Ainsi, en vertu du droit que nous confèrent nos usages et nos lois sacrées et qui déterminent que dans l’assemblée des docteurs du siècle réside essentiellement la faculté de statuer selon l’urgence des cas, et que requiert l’observance desdites lois, soit écrites, soit traditionnelles, nous procéderons dans l’objet de prescrire religieusement l’obéissance aux lois de l’État en matière civile et politique.
Pénétrés de cette sainte maxime, que la crainte de Dieu est le principe de toute sagesse, nous élevons nos regards vers le ciel, nous étendons nos mains vers son sanctuaire et nous l’implorons pour qu’il daigne nous éclairer de sa lumière, nous diriger dans le sentier de la vertu et de la vérité afin que nous puissions y conduire nos frères pour leur félicité, et celle de leurs descendants.

Partant, nous enjoignons, au nom du Seigneur notre Dieu, à tous nos corrélationnelles de tous sexes, d’observer fidèlement nos décisions, statuts et ordonnances, regardant d’avance tous ceux de France et du royaume d’Italie qui les violeraient ou en négligeraient l’observation, comme pêcheurs, notoirement contre la volonté du Seigneur Dieu d’Israël.


Article Premier

POLYGAMIE.

Le Grand Sanhédrin, légalement assemblé ce jour 9 Février 1807, et en vertu des pouvoirs qui lui sont inhérents, examinant s’il est licite aux Hébreux d’épouser plus d’une femme, et pénétré du principe généralement consacré dans Israël, que la soumission aux lois de l’État, en matière civile et politique, est un devoir religieux.

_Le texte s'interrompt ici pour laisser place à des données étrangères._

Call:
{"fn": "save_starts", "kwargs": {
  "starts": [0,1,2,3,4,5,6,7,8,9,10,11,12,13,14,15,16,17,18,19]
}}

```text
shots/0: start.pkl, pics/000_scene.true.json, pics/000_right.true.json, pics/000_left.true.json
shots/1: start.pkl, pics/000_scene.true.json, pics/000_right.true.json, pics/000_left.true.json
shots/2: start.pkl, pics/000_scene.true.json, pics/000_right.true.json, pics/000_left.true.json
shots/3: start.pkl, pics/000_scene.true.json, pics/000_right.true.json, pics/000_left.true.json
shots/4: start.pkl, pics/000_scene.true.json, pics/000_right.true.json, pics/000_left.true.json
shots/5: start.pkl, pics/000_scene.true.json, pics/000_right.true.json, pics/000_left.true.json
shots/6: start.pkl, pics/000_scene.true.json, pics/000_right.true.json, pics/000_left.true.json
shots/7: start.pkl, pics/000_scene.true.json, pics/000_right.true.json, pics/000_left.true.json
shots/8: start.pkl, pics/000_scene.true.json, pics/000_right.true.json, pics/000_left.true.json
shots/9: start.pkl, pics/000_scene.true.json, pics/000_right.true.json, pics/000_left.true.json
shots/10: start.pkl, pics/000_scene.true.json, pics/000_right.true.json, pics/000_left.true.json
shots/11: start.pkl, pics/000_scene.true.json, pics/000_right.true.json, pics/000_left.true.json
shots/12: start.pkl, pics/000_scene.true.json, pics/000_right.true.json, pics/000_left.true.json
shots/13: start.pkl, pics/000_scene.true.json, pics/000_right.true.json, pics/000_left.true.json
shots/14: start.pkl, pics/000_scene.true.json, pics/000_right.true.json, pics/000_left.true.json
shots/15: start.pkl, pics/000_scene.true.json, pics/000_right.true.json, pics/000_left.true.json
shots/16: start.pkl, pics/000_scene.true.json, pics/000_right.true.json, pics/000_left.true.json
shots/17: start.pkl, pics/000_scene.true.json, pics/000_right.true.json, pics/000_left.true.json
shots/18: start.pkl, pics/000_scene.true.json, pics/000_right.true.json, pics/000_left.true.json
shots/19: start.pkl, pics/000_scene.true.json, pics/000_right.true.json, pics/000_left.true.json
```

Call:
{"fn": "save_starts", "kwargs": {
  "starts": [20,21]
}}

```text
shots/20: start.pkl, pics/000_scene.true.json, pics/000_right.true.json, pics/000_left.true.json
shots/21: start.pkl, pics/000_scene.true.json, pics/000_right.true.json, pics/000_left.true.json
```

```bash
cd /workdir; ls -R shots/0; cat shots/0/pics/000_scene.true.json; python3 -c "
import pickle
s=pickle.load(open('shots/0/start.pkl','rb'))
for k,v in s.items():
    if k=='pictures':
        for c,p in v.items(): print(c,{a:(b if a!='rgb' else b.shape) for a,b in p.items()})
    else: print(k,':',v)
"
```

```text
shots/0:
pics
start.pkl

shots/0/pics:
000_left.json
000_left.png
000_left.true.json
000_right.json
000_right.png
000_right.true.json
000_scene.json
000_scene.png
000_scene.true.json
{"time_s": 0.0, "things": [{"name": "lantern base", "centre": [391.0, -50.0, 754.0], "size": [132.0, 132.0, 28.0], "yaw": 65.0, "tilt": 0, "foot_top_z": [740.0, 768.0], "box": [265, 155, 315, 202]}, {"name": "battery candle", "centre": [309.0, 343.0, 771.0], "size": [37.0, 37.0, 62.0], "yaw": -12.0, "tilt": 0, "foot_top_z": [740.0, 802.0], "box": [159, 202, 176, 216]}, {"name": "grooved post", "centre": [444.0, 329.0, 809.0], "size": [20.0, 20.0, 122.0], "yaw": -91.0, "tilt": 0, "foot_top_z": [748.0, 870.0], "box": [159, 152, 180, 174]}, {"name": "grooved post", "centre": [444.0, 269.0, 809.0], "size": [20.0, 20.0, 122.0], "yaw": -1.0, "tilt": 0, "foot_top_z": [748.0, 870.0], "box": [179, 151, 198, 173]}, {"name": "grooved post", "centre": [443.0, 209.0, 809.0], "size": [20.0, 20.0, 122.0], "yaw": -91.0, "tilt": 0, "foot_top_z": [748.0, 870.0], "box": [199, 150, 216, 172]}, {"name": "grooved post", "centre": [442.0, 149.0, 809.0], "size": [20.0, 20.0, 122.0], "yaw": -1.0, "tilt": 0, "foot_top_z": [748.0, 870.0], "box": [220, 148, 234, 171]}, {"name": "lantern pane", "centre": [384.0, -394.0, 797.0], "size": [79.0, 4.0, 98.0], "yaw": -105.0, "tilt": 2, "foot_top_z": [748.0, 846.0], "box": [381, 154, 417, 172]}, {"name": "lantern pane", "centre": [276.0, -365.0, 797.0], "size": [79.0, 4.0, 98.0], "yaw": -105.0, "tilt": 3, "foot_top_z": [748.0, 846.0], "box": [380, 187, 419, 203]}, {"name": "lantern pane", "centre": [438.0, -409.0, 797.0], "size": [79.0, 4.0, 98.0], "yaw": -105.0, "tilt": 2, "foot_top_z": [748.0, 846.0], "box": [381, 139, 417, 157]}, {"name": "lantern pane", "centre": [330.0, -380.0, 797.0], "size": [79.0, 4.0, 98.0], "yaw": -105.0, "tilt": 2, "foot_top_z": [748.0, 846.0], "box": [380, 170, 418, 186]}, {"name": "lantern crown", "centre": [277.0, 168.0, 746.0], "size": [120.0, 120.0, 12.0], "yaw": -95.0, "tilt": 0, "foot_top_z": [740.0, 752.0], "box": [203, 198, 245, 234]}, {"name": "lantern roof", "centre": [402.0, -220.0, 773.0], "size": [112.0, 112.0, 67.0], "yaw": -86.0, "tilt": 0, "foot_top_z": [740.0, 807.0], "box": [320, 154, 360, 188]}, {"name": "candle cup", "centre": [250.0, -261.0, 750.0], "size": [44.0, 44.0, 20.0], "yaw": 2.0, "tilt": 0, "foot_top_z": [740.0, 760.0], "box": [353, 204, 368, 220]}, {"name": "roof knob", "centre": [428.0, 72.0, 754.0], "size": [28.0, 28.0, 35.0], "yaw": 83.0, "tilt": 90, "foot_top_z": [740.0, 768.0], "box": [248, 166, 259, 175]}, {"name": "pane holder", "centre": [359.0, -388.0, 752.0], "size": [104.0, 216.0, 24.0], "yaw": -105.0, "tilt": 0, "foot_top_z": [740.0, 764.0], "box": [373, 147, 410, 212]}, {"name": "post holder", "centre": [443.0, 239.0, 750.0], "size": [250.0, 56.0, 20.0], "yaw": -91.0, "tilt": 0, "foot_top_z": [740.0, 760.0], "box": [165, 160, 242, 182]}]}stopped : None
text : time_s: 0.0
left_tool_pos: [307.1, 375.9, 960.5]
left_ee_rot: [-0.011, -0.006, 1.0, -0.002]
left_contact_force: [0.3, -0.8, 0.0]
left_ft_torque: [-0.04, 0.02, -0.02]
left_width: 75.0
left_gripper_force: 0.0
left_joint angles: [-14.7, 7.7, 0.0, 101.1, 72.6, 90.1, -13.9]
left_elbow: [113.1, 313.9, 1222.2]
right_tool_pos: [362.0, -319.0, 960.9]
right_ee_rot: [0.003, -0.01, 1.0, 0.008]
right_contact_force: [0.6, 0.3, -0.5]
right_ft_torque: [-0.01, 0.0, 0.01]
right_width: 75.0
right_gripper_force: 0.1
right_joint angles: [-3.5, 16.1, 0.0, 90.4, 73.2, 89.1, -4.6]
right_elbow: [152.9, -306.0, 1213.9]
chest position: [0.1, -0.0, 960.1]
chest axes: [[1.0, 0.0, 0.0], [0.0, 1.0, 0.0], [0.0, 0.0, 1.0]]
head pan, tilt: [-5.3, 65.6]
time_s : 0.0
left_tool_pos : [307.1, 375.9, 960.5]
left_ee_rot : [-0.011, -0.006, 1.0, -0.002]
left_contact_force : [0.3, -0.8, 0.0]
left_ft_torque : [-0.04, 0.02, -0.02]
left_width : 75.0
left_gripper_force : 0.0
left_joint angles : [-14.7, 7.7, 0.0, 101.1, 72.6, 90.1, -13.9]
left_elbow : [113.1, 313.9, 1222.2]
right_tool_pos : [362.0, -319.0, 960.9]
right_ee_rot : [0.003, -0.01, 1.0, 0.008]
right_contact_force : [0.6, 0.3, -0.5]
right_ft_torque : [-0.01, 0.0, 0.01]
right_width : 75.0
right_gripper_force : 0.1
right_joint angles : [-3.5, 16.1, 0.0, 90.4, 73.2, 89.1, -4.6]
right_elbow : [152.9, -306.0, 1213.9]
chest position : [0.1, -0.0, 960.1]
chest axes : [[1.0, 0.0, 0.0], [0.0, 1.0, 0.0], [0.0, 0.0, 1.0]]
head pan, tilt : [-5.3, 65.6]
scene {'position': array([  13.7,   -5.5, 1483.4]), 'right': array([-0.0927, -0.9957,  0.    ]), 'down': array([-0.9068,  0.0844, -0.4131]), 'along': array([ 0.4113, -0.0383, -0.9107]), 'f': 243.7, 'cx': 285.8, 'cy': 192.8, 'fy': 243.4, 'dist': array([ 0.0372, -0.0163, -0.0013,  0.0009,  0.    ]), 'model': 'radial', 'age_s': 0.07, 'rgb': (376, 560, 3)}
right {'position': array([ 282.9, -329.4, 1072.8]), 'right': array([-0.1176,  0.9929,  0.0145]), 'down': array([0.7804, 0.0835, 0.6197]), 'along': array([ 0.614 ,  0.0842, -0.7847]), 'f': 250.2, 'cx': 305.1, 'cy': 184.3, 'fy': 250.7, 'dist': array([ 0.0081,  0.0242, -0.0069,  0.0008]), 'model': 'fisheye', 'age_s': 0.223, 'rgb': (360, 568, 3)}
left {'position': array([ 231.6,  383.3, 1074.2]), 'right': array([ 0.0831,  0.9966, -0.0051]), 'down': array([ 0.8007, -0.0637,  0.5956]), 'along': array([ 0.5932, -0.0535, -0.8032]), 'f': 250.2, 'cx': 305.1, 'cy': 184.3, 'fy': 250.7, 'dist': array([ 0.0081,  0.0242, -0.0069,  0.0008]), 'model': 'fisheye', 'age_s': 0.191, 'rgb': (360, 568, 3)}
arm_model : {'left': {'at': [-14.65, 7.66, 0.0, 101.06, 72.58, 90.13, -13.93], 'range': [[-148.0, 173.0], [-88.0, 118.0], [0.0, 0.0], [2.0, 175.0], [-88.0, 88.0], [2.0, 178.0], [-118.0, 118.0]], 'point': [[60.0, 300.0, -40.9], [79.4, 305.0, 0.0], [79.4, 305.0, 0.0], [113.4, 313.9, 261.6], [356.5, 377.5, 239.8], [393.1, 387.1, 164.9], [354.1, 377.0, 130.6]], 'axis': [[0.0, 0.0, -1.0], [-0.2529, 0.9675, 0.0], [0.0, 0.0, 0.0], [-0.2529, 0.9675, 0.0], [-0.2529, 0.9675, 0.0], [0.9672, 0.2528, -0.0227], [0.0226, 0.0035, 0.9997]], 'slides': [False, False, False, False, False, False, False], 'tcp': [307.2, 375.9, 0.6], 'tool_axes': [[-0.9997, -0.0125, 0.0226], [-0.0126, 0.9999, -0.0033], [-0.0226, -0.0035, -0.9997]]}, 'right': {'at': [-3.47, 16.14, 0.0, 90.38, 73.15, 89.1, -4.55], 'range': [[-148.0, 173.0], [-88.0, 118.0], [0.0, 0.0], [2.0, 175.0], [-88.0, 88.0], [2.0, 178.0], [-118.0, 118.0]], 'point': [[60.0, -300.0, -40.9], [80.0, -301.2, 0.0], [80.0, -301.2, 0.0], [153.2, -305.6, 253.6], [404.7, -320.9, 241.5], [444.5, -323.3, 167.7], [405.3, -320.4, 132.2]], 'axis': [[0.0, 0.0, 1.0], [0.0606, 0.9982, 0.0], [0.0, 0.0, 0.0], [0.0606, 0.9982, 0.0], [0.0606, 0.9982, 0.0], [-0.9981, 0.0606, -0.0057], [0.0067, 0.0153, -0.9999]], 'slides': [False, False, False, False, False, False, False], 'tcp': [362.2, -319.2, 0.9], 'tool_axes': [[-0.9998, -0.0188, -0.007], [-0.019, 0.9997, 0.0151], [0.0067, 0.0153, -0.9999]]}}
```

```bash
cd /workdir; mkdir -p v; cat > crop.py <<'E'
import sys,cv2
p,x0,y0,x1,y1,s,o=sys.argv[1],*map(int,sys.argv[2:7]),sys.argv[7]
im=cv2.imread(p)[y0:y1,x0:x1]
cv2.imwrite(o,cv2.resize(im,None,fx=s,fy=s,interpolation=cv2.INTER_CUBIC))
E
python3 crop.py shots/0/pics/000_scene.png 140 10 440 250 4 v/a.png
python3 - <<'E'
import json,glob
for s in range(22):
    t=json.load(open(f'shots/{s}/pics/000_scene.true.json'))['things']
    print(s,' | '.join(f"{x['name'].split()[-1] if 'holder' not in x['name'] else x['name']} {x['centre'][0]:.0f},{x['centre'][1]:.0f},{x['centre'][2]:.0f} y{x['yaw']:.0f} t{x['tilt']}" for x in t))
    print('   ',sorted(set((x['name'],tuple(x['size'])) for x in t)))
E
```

Reconnaît et déclare que la polygamie permise par la loi de Moïse, n’est qu’une simple faculté, que nos docteurs l’ont subordonnée à la condition d’avoir une fortune suffisante pour subvenir aux besoins de plusieurs épouses ;

Que dès les premiers temps de notre dispersion, les Israélites répandus dans l’occident, pénétrés de la nécessité de mettre leurs usages en harmonie avec les lois civiles des États dans lesquels ils s’étaient établis, avaient généralement renoncé à la polygamie, comme à une pratique non conforme aux mœurs des nations ;

Que ce fut aussi pour rendre hommage à ce principe de conformité en matière civile, que le synode convoqué à Worms, en l’an 4790 de notre ère, et présidé par le rabbin Guerson, avait prononcé anathème contre tout Israélite de leur pays qui épouserait plus d’une femme ;

Que cet usage s’est entièrement perdu en France, en Italie, et dans presque tous les États du continent européen où il est extrêmement rare de trouver un Israélite qui ose enfreindre à cet égard les lois des nations contre la polygamie

En conséquence, le grand sanhédrin pesant dans sa sagesse combien il importe l’usage adopté par les Israélites répandus dans l’Europe, et pour confirmer, et tant que besoin, ladite décision du synode de Worms, statue et ordonne comme principe religieux :

Qu’il est défendu à tous les Israélites de tous les États où la polygamie est défendue par les lois civiles, et en particulier à ceux de l’Empire de France et du Royaume d’Italie, d’épouser une seconde femme du vivant de la première, à moins qu’un divorce avec celle-ci, prononcé conformément aux dispositions du Code Civil, et suivi du divorce religieux, ne l’ait affranchi des liens du mariage.

Article Deux

REPUDIATION

Le Grand Sanhédrin, ayant considéré combien il importe aujourd’hui d’établir des rapports d’harmonie entre les usages des Hébreux, relativement au mariage, et le Code Civil de France, et du royaume d’Italie, sur le même sujet, et considérant qu’il est de principe religieux de se soumettre aux lois civiles des États, reconnaît et déclare :

Que la répudiation permise par la loi de Moïse n’est valable que pour autant qu’elle opère la dissolution absolue de tous les liens entre les conjoints, même sous le rapport civil.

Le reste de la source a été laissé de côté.